Even a normal burn out on a late model street bike is usually enough to get the blood pumping, so as can be imagined, my adrenaline was flowing pretty good by the time I was ready to stage the old Knuckle. Bringing the rpm up to 3500 for the launch proved to be just about ideal giving no engine bog, a little air under the front tire, and just a little tire spin. As usual, banging 2nd gear would momentarily lift the front tire again. With my chin down on the tachometer and my right leg pulled back to clear the velocity stack, each time I hit another gear it would slide me back an inch or two on the big old Harley solo saddle. By the second or third pass I had realized I was better off winding out 3rd gear rather than shifting into 4th just before the finish line. If that description sounds like I was going really fast, well...I wasn't. My best time of the evening was 10.221 seconds and 67.02 mph on the eighth mile track. How could it have been so much fun at such slow speeds?

Left: the Knuck

There was not a huge turn out of bikes, so there was little or no waiting to make passes during time trials. I think I made more than 10 passes with plenty of time for the bike to cool down a little after about every third pass. Happily this was an eighth mile track so the little 61" was not humiliated as much as if it had been a full quarter. Surprisingly, many of the other bikes did not pass me until I was already in 2nd gear. Most likely they were spinning their tire off the line much more than I was.

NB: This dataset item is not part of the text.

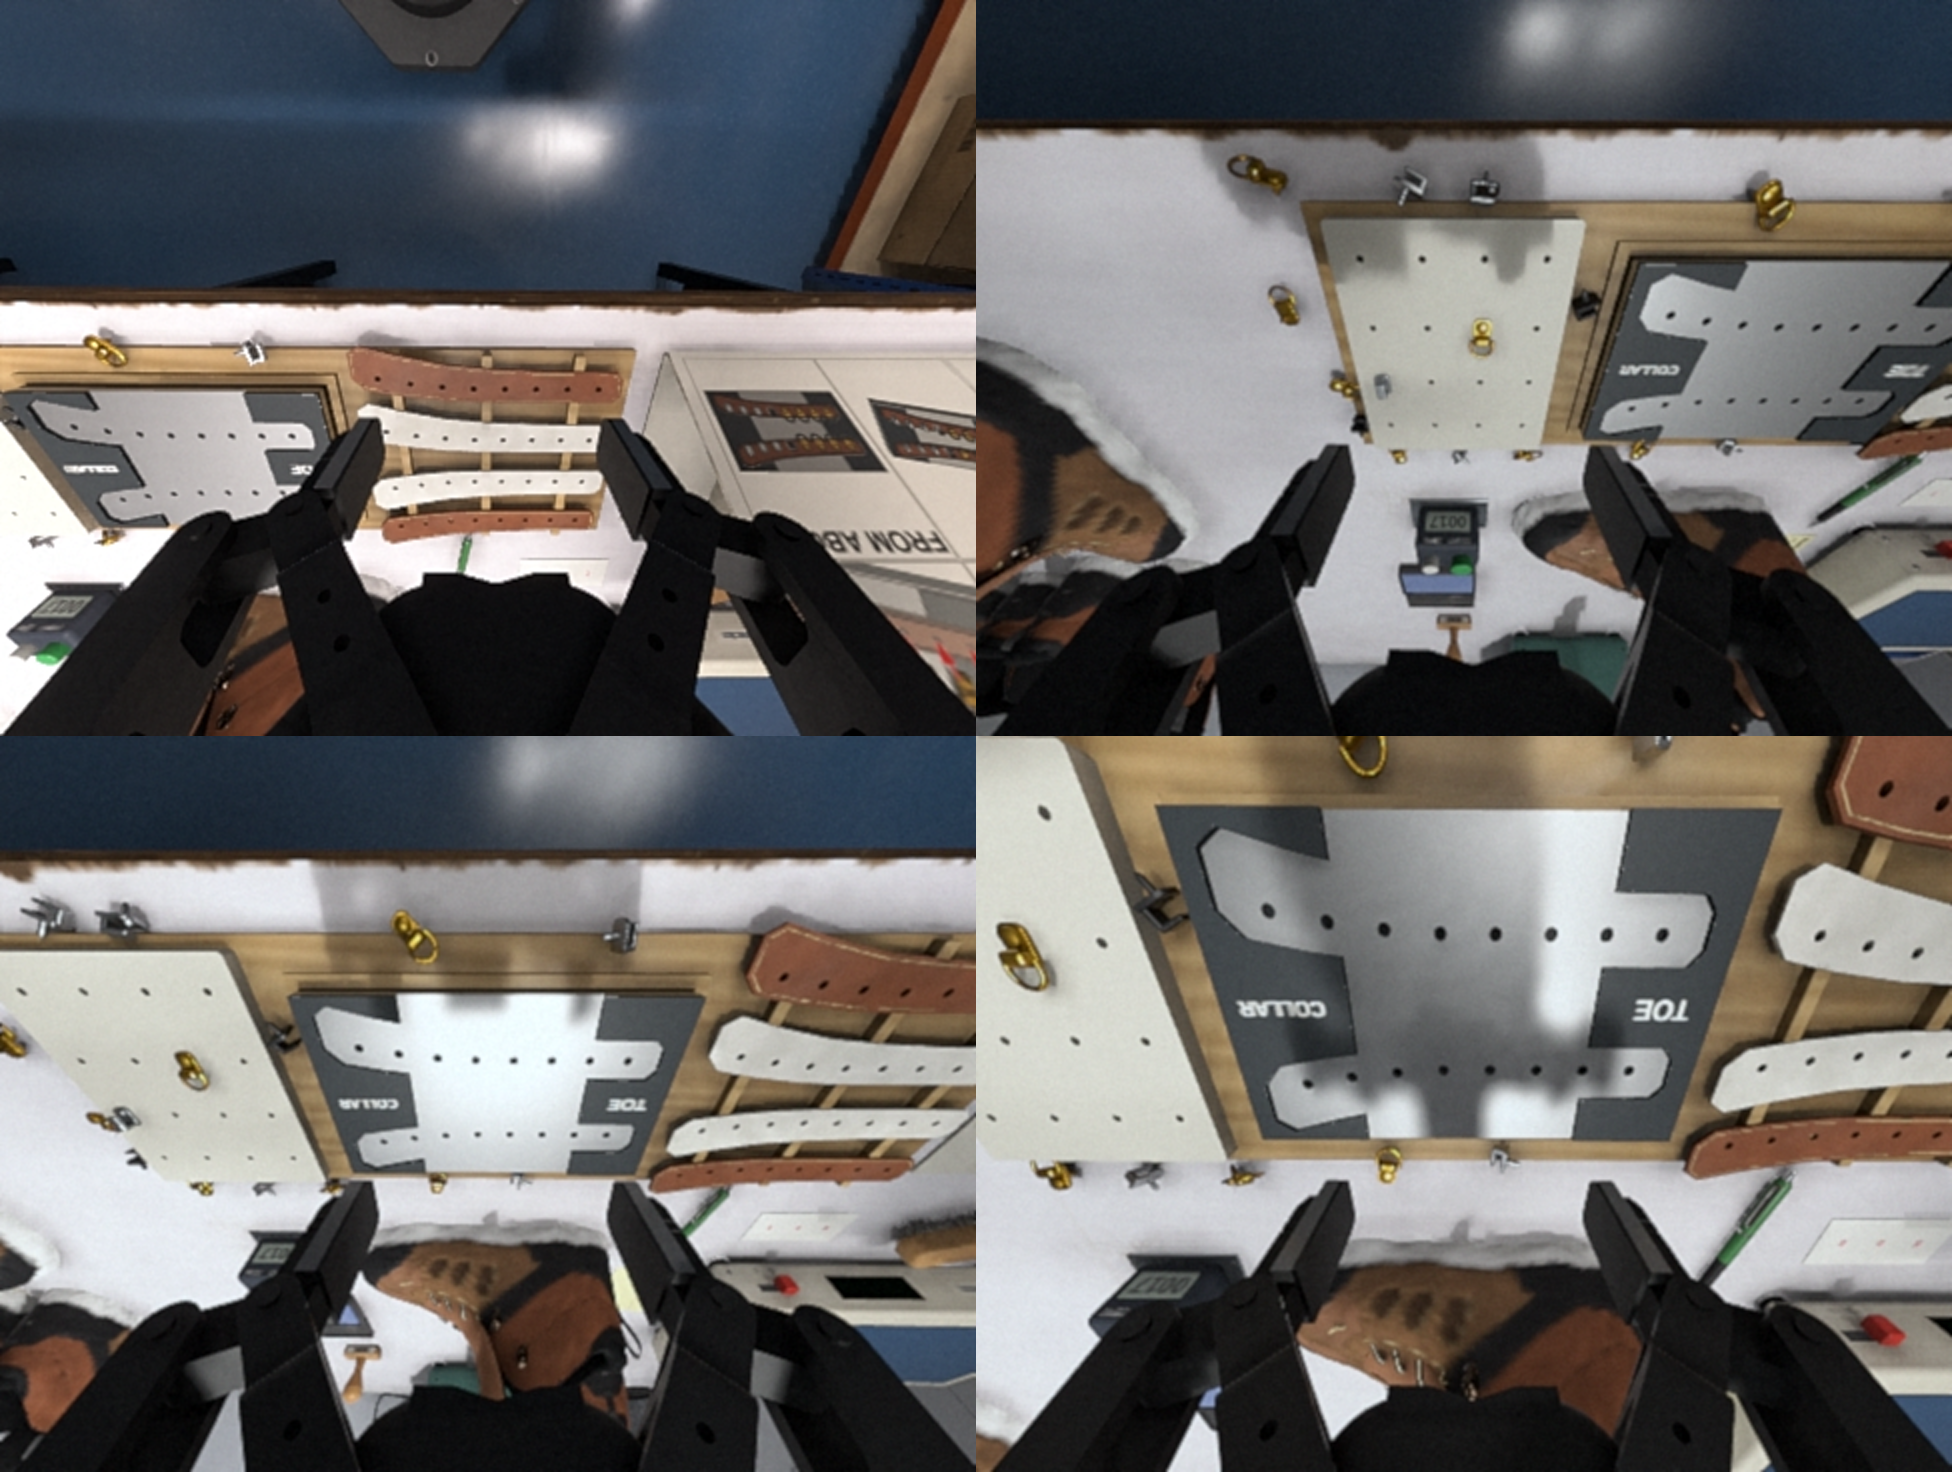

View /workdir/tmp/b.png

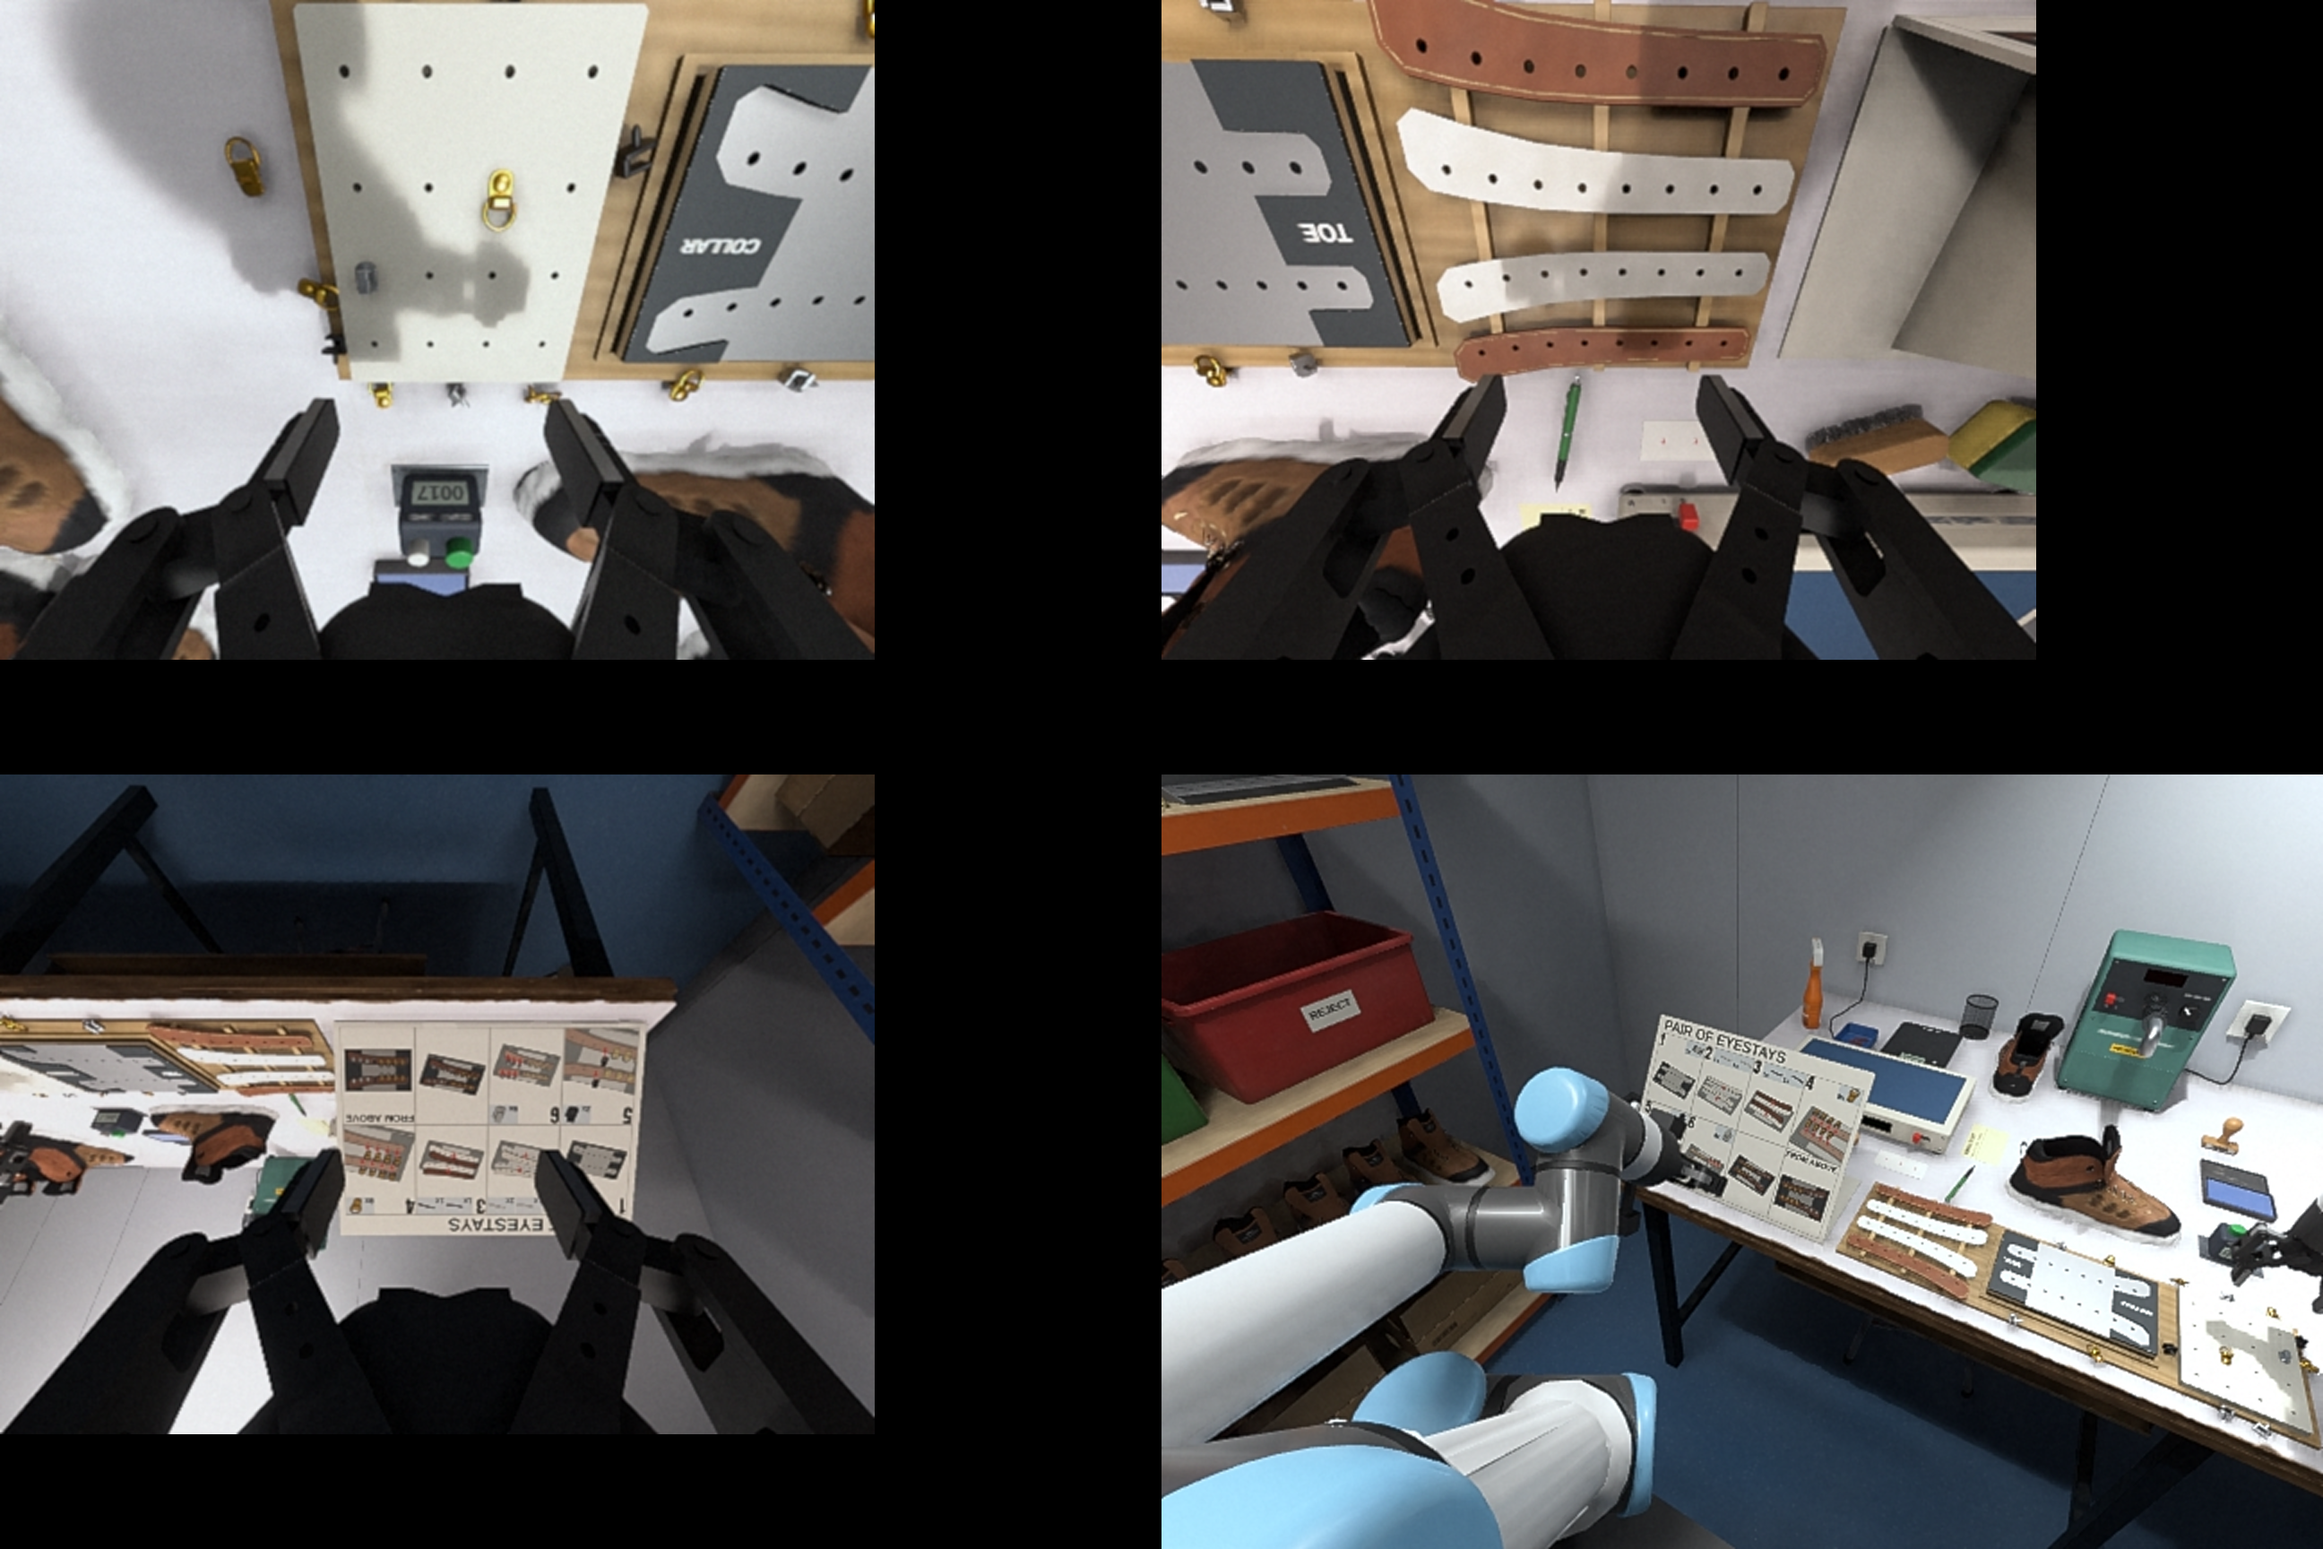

My reaction times on the starting lights were another bright spot of the evening. I never did have great reaction times like a few racers I know. Since retiring from the pro ranks with its accompanying "pro tree" I had blamed it on not being able to adapt to a sportsman tree. Of course that was not really the case since my reaction times on a pro tree had always left something to be desired. This night however my reaction times were better than they ever have been with my best being a .006! Seems unlikely that old age would bring better reaction times, so maybe it was the extra adrenaline from the whole foot clutch scenario.

Right: Crazy John with his traction challanged 145 inch was
runner up in the 7.0 class
Eliminations consisted of index racing with a class every .5 second starting with a 7.0 class, then a 7.50 class and so forth up to a 9.50 and slower class. Jason had hoped for enough bikes to break the classes down to every .25 second rather than .5 but the turnout just did not justify it. Since my bike was the slowest one there (I only beat one bike to the finish line all night, and that was because he bogged his engine at the starting line; I did however win a few by opponents red lighting) the eliminations were a bit anticlimactic for me. However, Ken Mlsna, the service manager from American Thunder (next door to my shop) took second in the 9.0 class with his Shovelhead, and Denny Perrier, one of our customers, won the 8.50 class on his hot Panhead.

Right: Denny on left and Ken on right

All in all, a great time was had by everyone, and for me personally it will be even harder to keep myself from doing something stupid for next year!